As politicians battle on immigration reform and presidential candidates stake out sides on the issue, growers remain the ones left out of the often heated discussions.
The political debates often portray a black-and-white issue with little gray area and room for compromise.
During early season preparations, Florida grower-shippers began feeling the effects of a potentially smaller labor supply.
Discussion in Florida’s state Legislature on implementing laws similar to ones recently enacted in Alabama and Georgia, combined with the national move to mandate an E-Verify system, could be scaring some workers away.
Sourcing adequate labor remains growers’ top concern.
“The early indications are that labor is not as available as it has been in previous seasons at this time,” Gary Wishnatzki, president and chief executive officer of the Plant City, Fla.-based Wish Farms, said in mid-October as strawberry growers were preparing for their winter harvests.
Plant City-area growers received favorable labor supplies during last year’s winter berry season until the worker pool tightened in mid- to late April when the region’s blueberries and other vegetables started, Wishnatzki said.
One day in early October, the Dundee Citrus Growers Association, Dundee, Fla., hosted a worker orientation and processing day for workers the grower-shipper employs from Mexico.
Buses parked outside a large new Lake Hamilton, Fla., warehouse Dundee constructed to house its gift fruit division.
Statewide Harvesting & Handling LLC, Dundee’s caretaking division, brought three groups of workers into the facility to process each worker’s paperwork.
Lake Hamilton-based Florida Classic Growers, which used to call itself Diversified Citrus Marketing, markets Dundee’s fruit.
Statewide uses biometric fingerprinting scanning and an electronic timekeeping system to verify identification. The scanning registers when a worker begins working in the U.S.
Adam Pate, Statewide’s president, said Dundee processed 102 of the nearly 300 workers it needs to harvest and pack its fruit in less than five hours.
Though he calls the H-2A program difficult, Pate said growers have to use it or they couldn’t harvest their crops. He said Dundee successfully secures new and returning workers through the cumbersome program.
“This is extremely critical we do this,” Pate said.
“There is not enough domestic labor here to do what we need to do.”

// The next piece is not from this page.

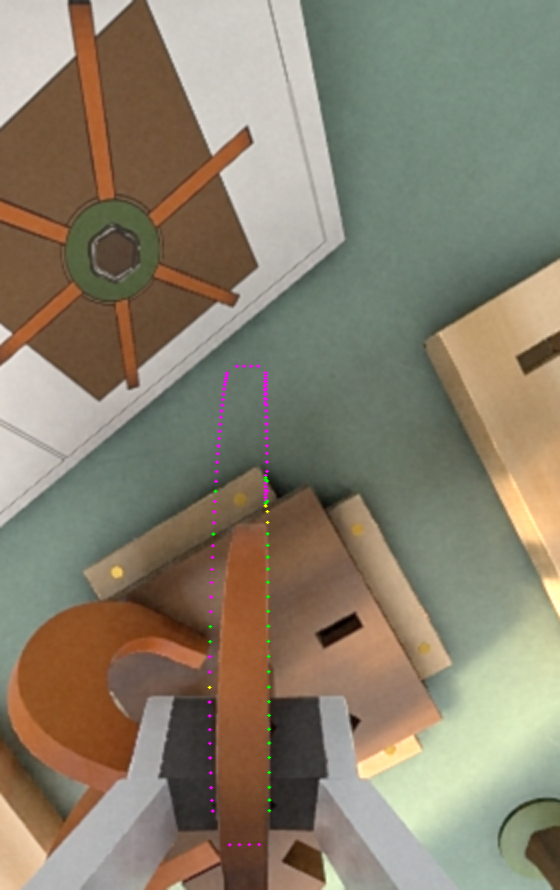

After finishing processing, Statewide goes beyond the H-2A program’s requirements and provides its workers a $1,000 cash advance so they can buy groceries and other personal items.
The H-2A program requires participating growers to provide housing and transportation to and from work.
Though Dundee advertises for domestic help, few apply. Last season, 18 non-immigrants applied but all quit.
“We have to advertise locally for local help 70 days before the date of need,” said Bobby Bawcum, Florida Classic’s president.
“Every week, we have two to three apply. But they don’t last more than a day or two. This despite us paying them $7.31-9.50 an hour, which is above the local minimum wage.”
Wishnatzki says it seems ironic growers must endure labor problems.
Depending on the time of the year, workers can average $10-15 an hour and earn decent money on the piece rates growers pay them.
People not used to the grueling work also don’t want to endure the migratory nature of harvesting.
The ones that try aren’t usually that good at it and end up costing growers four to five times more compared to the experienced workers, Wishnatzki said.
Why any industry would have difficulty attracting workers, especially during a moribund U.S. economy that’s produced high unemployment, remains an enigma.